チェ氏: 時間の神殿はこれまでの最強のモンスター「ホーンテイル」を上回るボスモンスターが登場するシナリオになります。名前の通り時間に関するダンジョンがいくつかあって、プレーヤーは過去や未来の「メイプルストーリー」の世界を行き来しながらボスモンスターを目指していきます。時間をテーマにしたマップですので、ゲームに親しんだ人は一層楽しめると思います。

 「最強のモンスター登場」というのがキャッチコピーなので、最強レベルのプレーヤーがフルパーティー、もしくはレイドのようにいくつかのパーティーで協力しなくては倒せないボスモンスターが登場します。超高レベルキャラクタ、レベル150以上のプレーヤーでなくては難しいですね。ボスにたどり着く前の雑魚モンスターでさえ、強い力を持つプレーヤーが協力しなければ難しいことになるでしょう。

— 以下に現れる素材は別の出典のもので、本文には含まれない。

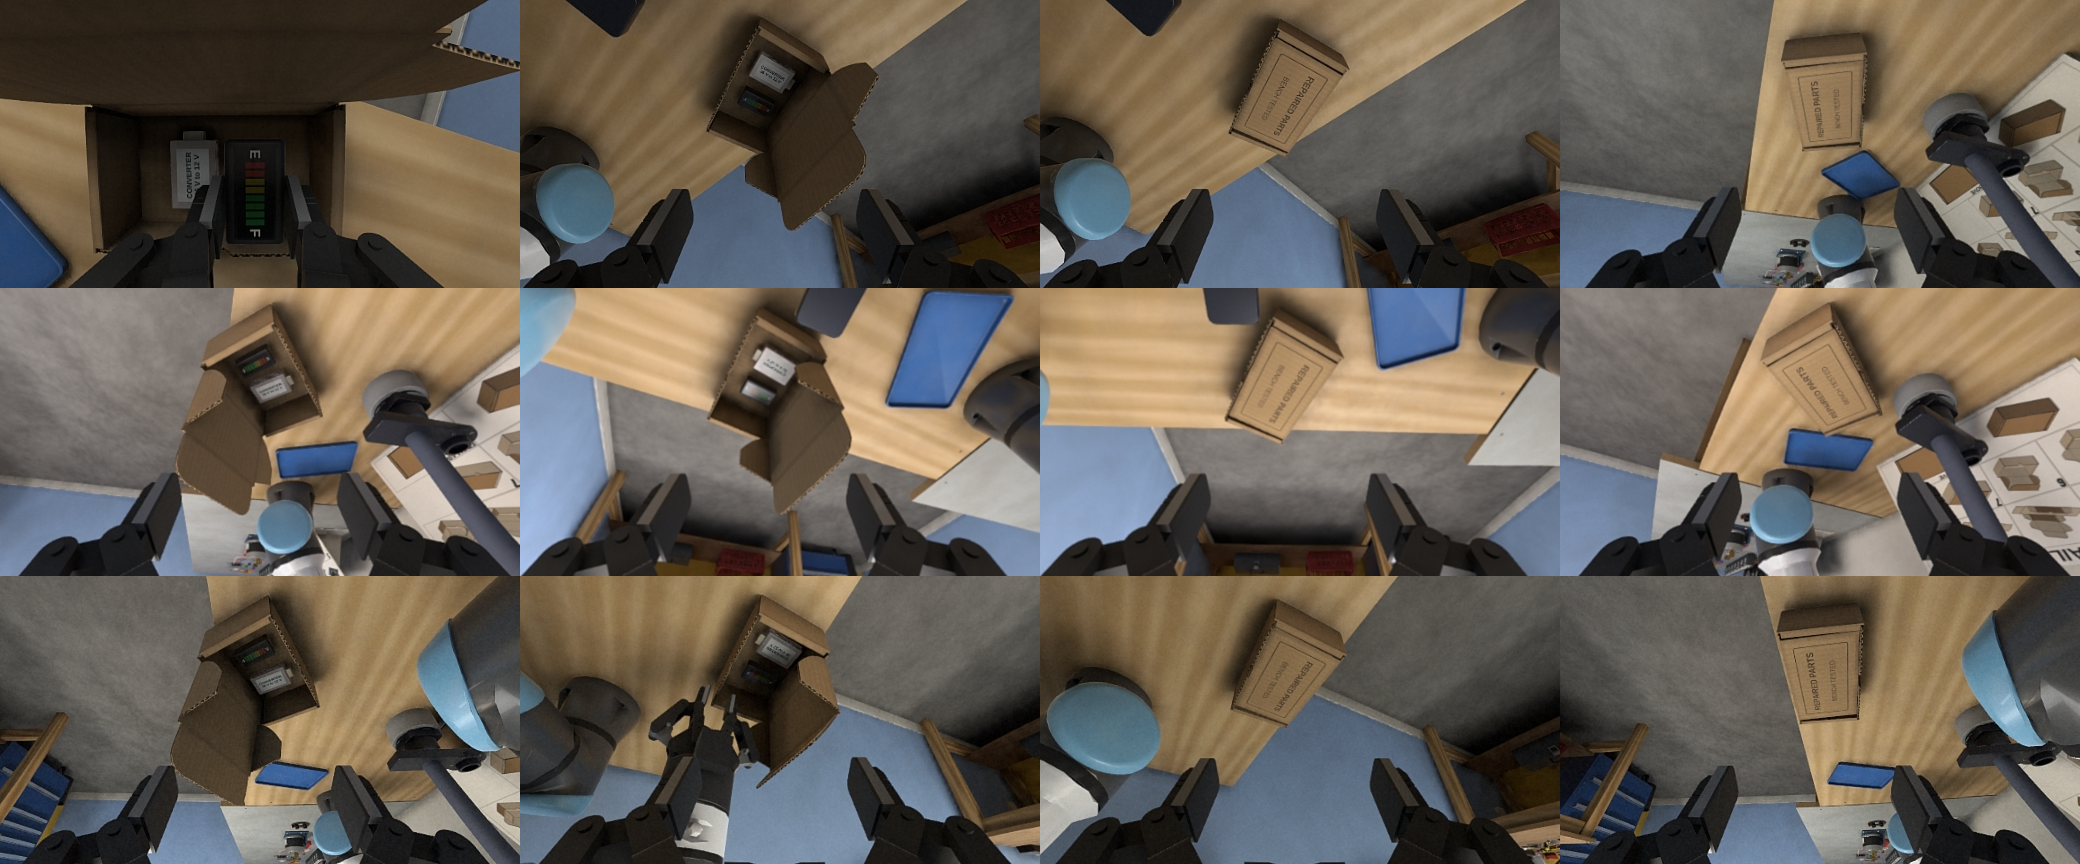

 公開した「最終ボスマップ」が決戦の場になります。このイラストには最終ボスマップに関するヒントが隠されています。また、ボスモンスターは1種類でなく、何種類か登場します。是非仲間を募って挑戦してみて欲しいですね。

編: 「成長型アイテム」の情報を教えてください。

チェ氏: 成長型アイテムは、装備してプレーヤーと共に戦う中で成長し、姿を変えていくアイテムです。経験値を得ていくことで成長し、能力が増加していきます。韓国では無料で手に入りますが、日本で課金アイテムになるかどうかは未定です。失敗によってアイテムが消えてしまう、ということはありません。

編: メインストリームシナリオはどのようなものになりますか。

チェ氏: 「メイプルストーリー」は全体の世界を語るようなストーリー要素がこれまでありませんでした。世界観全体も、確立しているとは言い難いのが現状です。メインストリームは初心者が親しみやすい、世界へと誘っていけるような要素を考えています。

 韓国では下半期に導入される予定ですが、現在、ストーリーをどのように作っていくかがまだ確定しておらず、少し難航気味です。童話風の要素が導入されるというところは決まっていますが、まだ具体的にはアナウンスできないところです。

編:  次に、「メイプルストーリー」の世界展開に関して教えていただきたいと思います。韓国、日本のみならず、北米やアジア、ヨーロッパ、ブラジルとサービスをする国を広げている「メイプルストーリー」ですが、ユーザーの要望で特徴的な違いはありますか。

リュウ氏: 国ごとにそれほど特別に違う、というところはあまり感じていないですね。どの国でも10代のユーザーが多く、ゲームを楽しんでもらっているという実感があります。「メイプルストーリー」のかわいらしいキャラクタと、雰囲気が子供を中心に受け入れられていると思っています。

 ただ、国ごとに文化の違いはあり、私達はそれを活かしたコンテンツ作りを目指しています。各国の特徴を活かしたマップを導入したり、アイテムを入れたりしています。中国の西遊記や、アメリカのハロウィンをテーマにしたコンテンツがそれに当たりますね。ユーザーの楽しみの違いに関しては、現地のパブリッシャーと話した上で、方針を決めていっています。

 中国からは、天使と悪魔がキャラクタの両側に飛んでいて、天使が良いことを薦めて、悪魔が悪いことをささやく、というペットはどうかという提案がありましたね。実現できるかどうかはわかりませんが、各国のユーザーからは面白い様々なアイデアが寄せられています。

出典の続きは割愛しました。